With an Air Force background in space systems, Piper has a unique view of the Department of Defense's impact. The DoD has been a major early adopter (especially in space), a driver of the laser powder bed fusion services market (missiles, space systems, suppressors), and an investor through grants (like SBIRs) and the corporate venture arms of defense contractors.

A critical strategic shift Piper highlighted is the move from massive, expensive weapon systems to smaller, numerous, unmanned systems.

This makes manufacturing capability itself a weapon system: "If Europe and the United States don't start thinking about manufacturing systems as weapon systems, yeah, we're screwed."

The challenge is financing this shift. Public markets demand quick returns, and private equity, with its typical five-year holding period and focus on levered cash flows, is often hesitant to fund the long-term R&D needed to integrate new manufacturing technologies. Piper advocates for a different kind of capital, such as 20-year funds, to bridge this gap.

 

The Contract Manufacturer Landscape: Pioneers and New Models

Piper observed that the leading AM contract manufacturers all started around 2012-2014 and endured a long grind of process development and machine qualification, often on early EOS systems like the M400, to reach their current scale of 30+ machines. Their hard-earned expertise and operational efficiencies make it difficult for new entrants to compete.

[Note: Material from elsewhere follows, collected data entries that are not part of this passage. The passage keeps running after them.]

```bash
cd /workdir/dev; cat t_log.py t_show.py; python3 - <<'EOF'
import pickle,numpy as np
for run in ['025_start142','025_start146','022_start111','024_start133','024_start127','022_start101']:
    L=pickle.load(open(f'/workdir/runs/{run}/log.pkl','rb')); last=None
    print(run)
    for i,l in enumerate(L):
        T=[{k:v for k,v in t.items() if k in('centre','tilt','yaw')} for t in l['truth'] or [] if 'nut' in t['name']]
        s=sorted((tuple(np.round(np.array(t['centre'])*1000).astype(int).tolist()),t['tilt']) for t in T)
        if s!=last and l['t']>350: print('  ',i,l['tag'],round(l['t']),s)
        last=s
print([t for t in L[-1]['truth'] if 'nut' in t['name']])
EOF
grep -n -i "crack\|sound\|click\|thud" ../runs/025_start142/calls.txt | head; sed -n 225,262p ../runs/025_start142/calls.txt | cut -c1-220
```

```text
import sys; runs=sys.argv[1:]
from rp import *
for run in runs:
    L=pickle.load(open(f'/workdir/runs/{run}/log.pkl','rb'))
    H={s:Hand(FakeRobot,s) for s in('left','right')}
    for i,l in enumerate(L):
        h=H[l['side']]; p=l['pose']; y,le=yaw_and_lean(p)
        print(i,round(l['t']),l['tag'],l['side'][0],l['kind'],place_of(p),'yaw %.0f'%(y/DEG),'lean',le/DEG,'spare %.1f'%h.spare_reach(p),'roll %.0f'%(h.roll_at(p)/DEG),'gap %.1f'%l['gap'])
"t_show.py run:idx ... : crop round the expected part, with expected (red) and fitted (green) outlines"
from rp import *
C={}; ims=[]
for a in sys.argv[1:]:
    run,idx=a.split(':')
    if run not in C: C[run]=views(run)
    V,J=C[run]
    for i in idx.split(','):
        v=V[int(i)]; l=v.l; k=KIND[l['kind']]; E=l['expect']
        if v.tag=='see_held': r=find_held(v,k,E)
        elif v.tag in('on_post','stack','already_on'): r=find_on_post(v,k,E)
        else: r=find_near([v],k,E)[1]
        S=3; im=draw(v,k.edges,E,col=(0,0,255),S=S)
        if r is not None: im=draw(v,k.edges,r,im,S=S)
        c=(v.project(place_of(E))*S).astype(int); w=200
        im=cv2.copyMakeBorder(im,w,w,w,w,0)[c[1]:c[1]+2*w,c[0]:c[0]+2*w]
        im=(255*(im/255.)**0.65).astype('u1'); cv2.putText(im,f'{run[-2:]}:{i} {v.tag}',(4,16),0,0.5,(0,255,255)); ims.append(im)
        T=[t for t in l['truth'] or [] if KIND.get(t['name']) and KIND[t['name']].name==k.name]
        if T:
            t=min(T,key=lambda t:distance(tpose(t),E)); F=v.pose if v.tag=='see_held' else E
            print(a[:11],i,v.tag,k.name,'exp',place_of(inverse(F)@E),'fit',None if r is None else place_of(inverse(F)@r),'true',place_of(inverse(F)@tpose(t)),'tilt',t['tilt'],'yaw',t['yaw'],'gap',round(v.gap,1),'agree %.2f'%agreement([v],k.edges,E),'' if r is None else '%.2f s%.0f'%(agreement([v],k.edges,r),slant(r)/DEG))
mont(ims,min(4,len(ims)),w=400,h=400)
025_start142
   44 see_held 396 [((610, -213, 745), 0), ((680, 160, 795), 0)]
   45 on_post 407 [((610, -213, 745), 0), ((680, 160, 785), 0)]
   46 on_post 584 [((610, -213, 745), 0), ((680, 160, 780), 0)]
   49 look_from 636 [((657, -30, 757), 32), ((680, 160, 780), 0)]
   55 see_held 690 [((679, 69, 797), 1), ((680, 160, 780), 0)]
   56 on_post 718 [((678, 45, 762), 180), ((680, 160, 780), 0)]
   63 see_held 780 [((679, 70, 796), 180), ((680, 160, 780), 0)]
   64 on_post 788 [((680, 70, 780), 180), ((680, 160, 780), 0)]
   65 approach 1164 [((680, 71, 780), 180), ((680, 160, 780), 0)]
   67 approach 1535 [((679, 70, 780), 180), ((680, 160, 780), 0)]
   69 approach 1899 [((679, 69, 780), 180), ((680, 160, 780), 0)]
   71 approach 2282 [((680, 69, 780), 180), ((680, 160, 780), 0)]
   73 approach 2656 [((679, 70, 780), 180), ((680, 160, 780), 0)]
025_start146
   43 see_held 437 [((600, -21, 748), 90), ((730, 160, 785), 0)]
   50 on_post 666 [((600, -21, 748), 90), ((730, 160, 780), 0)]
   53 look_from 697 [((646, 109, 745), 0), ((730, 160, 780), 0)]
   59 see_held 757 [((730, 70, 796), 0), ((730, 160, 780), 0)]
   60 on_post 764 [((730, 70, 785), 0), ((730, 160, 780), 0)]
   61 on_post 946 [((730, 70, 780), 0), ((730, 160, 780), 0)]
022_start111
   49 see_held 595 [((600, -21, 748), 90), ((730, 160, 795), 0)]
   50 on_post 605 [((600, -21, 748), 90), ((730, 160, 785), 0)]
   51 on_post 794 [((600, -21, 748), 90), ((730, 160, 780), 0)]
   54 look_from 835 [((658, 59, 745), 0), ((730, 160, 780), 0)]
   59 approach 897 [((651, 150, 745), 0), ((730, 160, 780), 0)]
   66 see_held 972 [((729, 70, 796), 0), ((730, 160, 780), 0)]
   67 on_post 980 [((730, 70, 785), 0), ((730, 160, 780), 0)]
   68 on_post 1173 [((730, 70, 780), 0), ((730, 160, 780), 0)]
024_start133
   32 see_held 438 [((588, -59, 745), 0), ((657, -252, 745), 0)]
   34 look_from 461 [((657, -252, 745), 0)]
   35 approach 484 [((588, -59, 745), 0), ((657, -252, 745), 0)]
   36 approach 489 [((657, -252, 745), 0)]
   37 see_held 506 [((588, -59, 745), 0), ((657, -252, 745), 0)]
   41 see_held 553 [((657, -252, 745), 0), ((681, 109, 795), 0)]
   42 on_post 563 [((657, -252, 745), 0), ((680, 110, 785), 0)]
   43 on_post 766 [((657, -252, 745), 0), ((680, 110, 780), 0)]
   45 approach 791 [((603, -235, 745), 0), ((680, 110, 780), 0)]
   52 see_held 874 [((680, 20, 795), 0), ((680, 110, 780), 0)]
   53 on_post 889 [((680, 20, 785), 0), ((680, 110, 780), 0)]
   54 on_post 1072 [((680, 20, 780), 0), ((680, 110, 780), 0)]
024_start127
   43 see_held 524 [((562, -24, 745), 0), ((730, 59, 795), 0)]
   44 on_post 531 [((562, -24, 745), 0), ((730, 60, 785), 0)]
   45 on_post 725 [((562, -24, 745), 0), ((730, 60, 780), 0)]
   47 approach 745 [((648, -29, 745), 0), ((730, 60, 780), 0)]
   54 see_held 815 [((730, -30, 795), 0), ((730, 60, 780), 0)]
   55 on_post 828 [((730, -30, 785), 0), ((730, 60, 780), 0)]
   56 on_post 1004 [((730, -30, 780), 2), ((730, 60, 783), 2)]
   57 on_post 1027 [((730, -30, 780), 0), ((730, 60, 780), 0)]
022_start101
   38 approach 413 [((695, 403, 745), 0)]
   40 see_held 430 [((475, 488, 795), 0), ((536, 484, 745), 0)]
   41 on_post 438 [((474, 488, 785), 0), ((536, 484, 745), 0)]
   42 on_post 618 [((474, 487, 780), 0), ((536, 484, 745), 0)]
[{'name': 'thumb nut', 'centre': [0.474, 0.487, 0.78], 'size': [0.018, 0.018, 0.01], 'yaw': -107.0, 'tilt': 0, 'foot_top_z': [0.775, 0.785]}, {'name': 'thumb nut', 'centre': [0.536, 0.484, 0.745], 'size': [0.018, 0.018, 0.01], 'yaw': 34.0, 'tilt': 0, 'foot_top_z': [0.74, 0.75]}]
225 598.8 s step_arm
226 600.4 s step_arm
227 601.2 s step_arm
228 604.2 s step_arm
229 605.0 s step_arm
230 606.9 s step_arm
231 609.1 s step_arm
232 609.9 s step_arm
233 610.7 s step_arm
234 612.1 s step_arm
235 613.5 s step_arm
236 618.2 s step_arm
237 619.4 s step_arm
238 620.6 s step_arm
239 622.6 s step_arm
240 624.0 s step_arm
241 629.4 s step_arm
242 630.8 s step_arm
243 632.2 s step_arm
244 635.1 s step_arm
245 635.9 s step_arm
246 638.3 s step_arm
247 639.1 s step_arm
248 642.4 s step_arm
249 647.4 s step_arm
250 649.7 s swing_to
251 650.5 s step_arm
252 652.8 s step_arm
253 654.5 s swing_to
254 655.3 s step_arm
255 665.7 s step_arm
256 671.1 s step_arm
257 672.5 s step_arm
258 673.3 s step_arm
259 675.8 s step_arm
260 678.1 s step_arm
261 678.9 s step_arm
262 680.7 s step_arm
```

A contrasting model is ADDMAN, owned by American Industrial Partners. ADDMAN was created as an R&D hub to explore AM for the parent company's portfolio (e.g., looking at large-format printers for tooling applications for a company like Ascent Aerospace), thus isolating R&D expenses from the portfolio companies' EBITDA. Having achieved critical mass servicing internal needs, ADDMAN is now expanding as an external service provider. Piper also sees Directed Energy Deposition, both wire and powder-based, as an emerging area currently in a similar phase to where laser powder bed fusion was in 2012-2015.

 

Crystal Ball: Bullish Outlook with Frothy Peaks

Looking ahead, Piper is "more bullish now than I have been in a long time."

He anticipates a cyclical market, similar to the 2013-2014 peak and subsequent crash, potentially leading to another peak around 2028-2029.

This new wave won't be about "a printer in every home" or solely solving supply chain issues, but rather the broader adoption of AM in actual manufacturing. Tools that reduce adoption friction, as those mentioned in our conversation with Arno Held, and the influence of AI will contribute, likely leading to another phase of hype.

Smart money is already re-entering the market (e.g., Fortissimo's Stratasys investment). While the underlying growth of AM will be steady, Piper expects VC interest and less sophisticated investors to follow.

Despite a potentially bumpy ride this year, the tailwinds from reshoring, technological advancements, and DoD needs point toward significant growth opportunities.